Copy List with Random Pointer

Problem Description

A linked list of length n is given such that each node contains an additional random pointer, which could point to any node in the list, or null.

Construct a deep copy of the list. The deep copy should consist of exactly n brand new nodes, where each new node has its value set to the value of its corresponding original node. Both the next and random pointer of the new nodes should point to new nodes in the copied list such that the pointers in the original list and copied list represent the same list state.
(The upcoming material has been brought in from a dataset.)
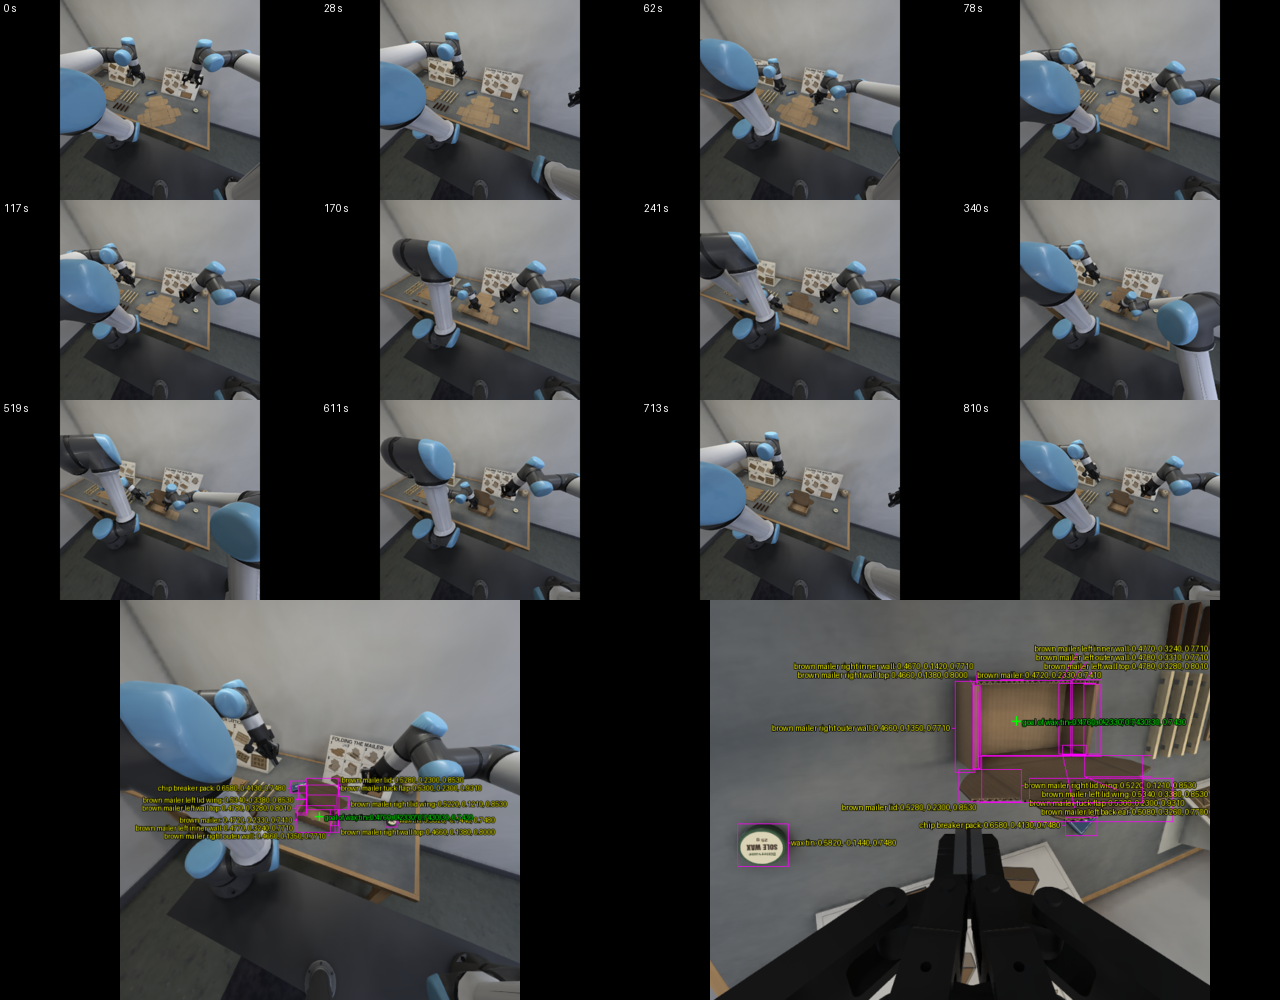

None of the pointers in the new list should point to nodes in the original list.

For example, if there are two nodes X and Y in the original list, where X.random --> Y, then for the corresponding two nodes x and y in the copied list, x.random --> y.

Examples

Example 1:

Input: head = [[7,null],[13,0],[11,4],[10,2],[1,0]]
Output: [[7,null],[13,0],[11,4],[10,2],[1,0]]

Example 2:

Input: head = [[1,1],[2,1]]
Output: [[1,1],[2,1]]

Constraints:

• The number of nodes in the list is in the range [0, 1000].
• -10000 <= Node.val <= 10000
• Node.random is null or is pointing to some node in the linked list.

---

Approach to Solve the Copy List with Random Pointer Problem

Understand the Problem:

Create a deep copy of a linked list where each node has a next and a random pointer. The new list should be identical in structure to the original, but with all new nodes. Ensure the random pointers in the new list accurately reflect the original's random pointer relationships.

Approach

1. Interweaving Nodes: Create and insert new nodes immediately after each original node, forming an interwoven list.
2. Assigning Random Pointers: Set the random pointers of the new nodes based on the random pointers of the original nodes.
3. Separating Lists: Restore the original list and extract the copied list by adjusting the next pointers of both original and new nodes.

Code in Different Languages

Python

Written by sivaprasath2004

class Node:
  def __init__(self, x: int, next: 'Node' = None, random: 'Node' = None):
      self.val = x
      self.next = next
      self.random = random

def copyRandomList(head: 'Node') -> 'Node':
  if not head:
      return None
   
  current = head
  while current:
      new_node = Node(current.val, current.next, None)
      current.next = new_node
      current = new_node.next
   
  current = head
  while current:
      if current.random:
          current.next.random = current.random.next
      current = current.next.next
   
  original = head
  copy = head.next
  copy_head = copy
  
  while original:
      original.next = original.next.next
      if copy.next:
          copy.next = copy.next.next
      original = original.next
      copy = copy.next
  
  return copy_head

JavaScript

Written by sivaprasath2004

class Node {
 constructor(val, next = null, random = null) {
     this.val = val;
     this.next = next;
     this.random = random;
 }
}

function copyRandomList(head) {
 if (!head) return null;

 let current = head;
 while (current) {
     const newNode = new Node(current.val);
     newNode.next = current.next;
     current.next = newNode;
     current = newNode.next;
 }

 current = head;
 while (current) {
     if (current.random) {
         current.next.random = current.random.next;
     }
     current = current.next.next;
 } 
 current = head;
 const newHead = head.next;
 let copyCurrent = newHead;

 while (current) {
     current.next = current.next.next;
     if (copyCurrent.next) {
         copyCurrent.next = copyCurrent.next.next;
     }
     current = current.next;
     copyCurrent = copyCurrent.next;
 }

 return newHead;
}

Output

Complexity

• Time Complexity: O(n), where n is the number of nodes in the linked list. The algorithm iterates through the list three times: once for interweaving nodes, once for setting random pointers, and once for separating the lists.

• Space Complexity: O(1), since the algorithm uses a constant amount of extra space beyond the input list itself (e.g., pointers for traversal and temporary variables).